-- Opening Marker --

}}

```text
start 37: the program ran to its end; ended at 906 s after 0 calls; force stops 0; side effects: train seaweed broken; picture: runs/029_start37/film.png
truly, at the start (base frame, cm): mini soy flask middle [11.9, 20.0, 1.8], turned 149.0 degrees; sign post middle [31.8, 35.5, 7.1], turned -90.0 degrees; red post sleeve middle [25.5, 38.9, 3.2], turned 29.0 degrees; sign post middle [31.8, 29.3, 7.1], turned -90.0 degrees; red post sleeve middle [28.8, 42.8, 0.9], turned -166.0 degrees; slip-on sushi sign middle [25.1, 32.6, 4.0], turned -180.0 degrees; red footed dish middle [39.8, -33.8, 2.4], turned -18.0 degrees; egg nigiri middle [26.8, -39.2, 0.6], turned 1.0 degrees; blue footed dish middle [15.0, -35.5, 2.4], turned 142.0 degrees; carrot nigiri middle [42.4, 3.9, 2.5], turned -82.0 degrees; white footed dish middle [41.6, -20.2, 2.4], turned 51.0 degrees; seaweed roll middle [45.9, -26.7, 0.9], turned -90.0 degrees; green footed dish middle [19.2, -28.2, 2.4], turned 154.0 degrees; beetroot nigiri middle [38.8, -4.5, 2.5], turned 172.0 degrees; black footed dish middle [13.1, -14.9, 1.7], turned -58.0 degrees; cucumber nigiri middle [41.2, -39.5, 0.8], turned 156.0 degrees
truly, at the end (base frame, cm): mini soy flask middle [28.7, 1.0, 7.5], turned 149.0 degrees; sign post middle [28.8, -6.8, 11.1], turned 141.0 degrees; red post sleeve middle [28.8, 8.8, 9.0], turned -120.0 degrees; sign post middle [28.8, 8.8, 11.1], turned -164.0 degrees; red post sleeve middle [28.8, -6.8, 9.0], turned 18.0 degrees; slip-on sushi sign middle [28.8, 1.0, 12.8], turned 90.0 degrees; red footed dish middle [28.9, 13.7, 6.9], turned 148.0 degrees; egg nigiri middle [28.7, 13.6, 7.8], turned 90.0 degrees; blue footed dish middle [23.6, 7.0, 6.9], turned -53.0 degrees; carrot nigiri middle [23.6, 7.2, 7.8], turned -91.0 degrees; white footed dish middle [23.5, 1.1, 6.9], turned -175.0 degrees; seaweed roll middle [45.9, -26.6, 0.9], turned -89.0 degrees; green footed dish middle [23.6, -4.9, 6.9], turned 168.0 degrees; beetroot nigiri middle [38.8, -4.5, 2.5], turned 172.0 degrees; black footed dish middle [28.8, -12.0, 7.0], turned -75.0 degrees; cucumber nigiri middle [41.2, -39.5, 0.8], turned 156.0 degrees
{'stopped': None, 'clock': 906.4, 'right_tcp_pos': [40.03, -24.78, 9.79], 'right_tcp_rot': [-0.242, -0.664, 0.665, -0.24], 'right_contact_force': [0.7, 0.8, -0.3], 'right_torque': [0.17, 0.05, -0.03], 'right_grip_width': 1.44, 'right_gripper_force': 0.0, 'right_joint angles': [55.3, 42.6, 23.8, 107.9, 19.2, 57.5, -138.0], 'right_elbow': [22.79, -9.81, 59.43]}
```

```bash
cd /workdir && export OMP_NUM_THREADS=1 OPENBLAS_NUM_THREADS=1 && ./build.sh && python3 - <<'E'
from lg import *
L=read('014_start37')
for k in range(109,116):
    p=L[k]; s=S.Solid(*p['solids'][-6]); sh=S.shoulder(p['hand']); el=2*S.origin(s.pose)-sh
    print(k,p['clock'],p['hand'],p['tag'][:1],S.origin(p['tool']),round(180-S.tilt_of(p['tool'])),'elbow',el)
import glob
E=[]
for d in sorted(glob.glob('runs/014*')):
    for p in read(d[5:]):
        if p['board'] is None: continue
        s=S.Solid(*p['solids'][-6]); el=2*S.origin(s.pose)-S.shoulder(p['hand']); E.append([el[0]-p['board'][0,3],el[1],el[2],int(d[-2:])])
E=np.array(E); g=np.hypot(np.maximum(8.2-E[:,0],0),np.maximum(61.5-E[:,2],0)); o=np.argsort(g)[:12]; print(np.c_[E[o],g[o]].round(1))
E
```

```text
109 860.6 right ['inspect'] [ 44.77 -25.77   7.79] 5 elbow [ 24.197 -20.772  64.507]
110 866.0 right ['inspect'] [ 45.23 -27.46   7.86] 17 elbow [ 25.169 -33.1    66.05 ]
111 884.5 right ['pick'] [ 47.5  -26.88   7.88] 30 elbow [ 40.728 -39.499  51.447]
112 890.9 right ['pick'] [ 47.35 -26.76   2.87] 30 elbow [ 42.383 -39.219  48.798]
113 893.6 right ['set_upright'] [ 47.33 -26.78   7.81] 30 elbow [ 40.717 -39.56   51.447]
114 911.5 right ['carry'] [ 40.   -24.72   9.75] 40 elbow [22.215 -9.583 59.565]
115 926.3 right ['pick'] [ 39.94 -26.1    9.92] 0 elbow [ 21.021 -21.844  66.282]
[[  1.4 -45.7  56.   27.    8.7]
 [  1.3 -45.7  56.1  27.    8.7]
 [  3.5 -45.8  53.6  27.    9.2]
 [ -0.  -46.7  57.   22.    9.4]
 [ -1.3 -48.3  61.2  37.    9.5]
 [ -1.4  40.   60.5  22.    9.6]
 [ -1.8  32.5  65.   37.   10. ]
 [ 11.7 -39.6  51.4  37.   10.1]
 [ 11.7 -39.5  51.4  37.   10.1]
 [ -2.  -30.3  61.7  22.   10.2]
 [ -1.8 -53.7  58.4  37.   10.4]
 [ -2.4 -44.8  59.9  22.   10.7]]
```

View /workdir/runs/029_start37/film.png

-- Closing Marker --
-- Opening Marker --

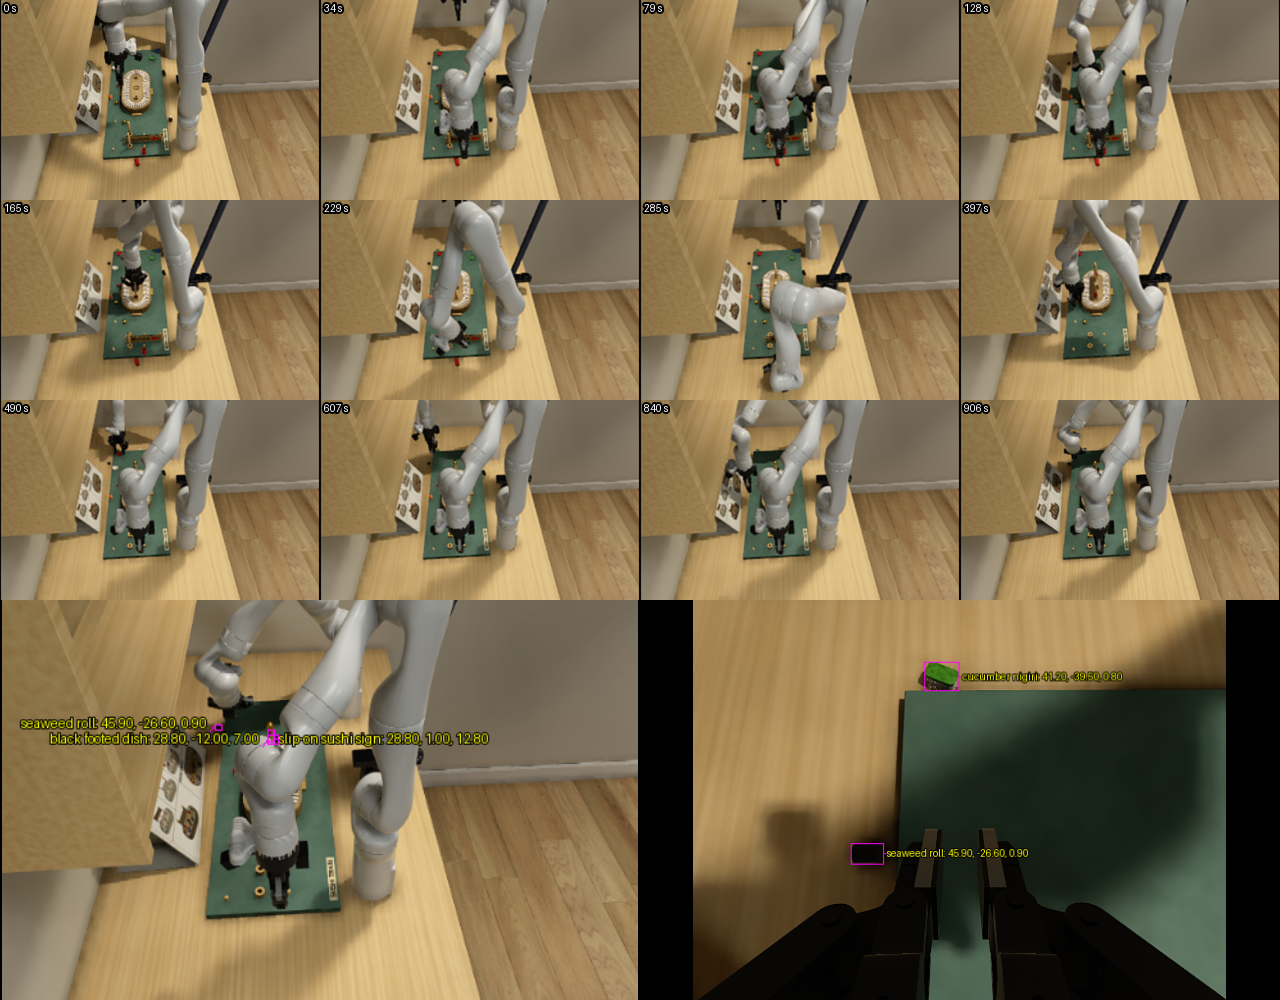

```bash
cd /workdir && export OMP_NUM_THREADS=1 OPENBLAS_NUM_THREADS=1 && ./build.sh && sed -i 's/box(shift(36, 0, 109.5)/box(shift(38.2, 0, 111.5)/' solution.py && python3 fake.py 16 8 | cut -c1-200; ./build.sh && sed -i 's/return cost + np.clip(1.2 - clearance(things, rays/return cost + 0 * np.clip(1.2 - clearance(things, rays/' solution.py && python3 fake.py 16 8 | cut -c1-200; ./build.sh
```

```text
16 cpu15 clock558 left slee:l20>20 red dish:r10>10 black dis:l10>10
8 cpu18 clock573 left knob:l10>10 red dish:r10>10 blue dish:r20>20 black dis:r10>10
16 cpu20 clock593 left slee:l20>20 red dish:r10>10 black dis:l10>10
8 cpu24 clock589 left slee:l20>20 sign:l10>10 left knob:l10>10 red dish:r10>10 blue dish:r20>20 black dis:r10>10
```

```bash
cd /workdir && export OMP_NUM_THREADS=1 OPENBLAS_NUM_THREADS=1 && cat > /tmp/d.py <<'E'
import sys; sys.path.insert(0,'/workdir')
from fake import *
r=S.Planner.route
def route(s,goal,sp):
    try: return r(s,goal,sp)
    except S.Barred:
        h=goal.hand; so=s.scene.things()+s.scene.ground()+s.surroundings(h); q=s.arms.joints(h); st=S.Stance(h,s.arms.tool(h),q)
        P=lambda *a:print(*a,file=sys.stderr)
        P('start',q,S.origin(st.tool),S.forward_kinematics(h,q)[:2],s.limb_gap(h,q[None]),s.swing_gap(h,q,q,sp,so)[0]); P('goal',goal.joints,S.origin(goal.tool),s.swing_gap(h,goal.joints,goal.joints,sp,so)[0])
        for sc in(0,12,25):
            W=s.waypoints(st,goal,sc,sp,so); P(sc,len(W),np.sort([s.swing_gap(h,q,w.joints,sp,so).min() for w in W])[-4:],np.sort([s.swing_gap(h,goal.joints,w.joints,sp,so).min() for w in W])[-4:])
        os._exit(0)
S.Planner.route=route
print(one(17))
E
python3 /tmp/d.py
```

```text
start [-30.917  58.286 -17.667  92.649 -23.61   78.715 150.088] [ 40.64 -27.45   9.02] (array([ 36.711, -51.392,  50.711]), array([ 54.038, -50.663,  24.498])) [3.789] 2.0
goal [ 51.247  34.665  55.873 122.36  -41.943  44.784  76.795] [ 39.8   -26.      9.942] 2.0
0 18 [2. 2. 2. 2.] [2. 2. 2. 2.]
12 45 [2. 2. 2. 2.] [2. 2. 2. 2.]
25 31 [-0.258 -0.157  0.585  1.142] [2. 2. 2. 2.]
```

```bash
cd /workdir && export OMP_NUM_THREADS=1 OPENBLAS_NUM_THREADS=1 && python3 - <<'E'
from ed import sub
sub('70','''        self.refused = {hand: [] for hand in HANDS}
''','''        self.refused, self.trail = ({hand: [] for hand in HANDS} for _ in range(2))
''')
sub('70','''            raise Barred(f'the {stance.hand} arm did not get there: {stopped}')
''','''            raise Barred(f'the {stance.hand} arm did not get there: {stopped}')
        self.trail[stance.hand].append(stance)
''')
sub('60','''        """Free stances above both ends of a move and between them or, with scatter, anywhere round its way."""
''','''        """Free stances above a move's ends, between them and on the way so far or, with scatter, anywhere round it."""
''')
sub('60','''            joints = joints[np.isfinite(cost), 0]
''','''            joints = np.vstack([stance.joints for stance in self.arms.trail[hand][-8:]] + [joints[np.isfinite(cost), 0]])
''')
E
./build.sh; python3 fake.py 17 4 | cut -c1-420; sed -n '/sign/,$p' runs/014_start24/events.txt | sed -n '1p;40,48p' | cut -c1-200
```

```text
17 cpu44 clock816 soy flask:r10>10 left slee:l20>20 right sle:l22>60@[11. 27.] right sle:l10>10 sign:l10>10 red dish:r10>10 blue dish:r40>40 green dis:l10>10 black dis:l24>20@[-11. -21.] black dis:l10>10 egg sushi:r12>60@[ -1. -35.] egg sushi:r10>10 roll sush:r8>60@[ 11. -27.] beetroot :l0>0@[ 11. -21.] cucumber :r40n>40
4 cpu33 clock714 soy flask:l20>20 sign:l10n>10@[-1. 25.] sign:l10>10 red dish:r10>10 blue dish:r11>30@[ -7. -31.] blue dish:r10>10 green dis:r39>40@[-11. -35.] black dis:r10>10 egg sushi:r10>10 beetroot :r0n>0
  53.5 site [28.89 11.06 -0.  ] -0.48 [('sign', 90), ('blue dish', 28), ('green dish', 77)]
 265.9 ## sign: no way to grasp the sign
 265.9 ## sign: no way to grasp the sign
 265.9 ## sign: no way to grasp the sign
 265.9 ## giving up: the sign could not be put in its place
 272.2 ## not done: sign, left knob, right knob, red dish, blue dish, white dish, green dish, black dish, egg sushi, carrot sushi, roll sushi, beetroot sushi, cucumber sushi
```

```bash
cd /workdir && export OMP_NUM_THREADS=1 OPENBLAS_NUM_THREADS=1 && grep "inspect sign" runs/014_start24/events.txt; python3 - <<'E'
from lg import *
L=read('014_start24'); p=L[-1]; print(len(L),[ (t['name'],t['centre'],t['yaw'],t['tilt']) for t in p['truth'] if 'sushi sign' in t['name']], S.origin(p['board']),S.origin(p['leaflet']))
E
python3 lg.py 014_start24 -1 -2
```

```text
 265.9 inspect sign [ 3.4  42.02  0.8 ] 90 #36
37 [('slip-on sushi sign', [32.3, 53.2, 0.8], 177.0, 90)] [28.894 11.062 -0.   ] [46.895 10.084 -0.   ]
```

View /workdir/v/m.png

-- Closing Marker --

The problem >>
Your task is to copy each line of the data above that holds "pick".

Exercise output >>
111 884.5 right ['pick'] [ 47.5  -26.88   7.88] 30 elbow [ 40.728 -39.499  51.447]
112 890.9 right ['pick'] [ 47.35 -26.76   2.87] 30 elbow [ 42.383 -39.219  48.798]
115 926.3 right ['pick'] [ 39.94 -26.1    9.92] 0 elbow [ 21.021 -21.844  66.282]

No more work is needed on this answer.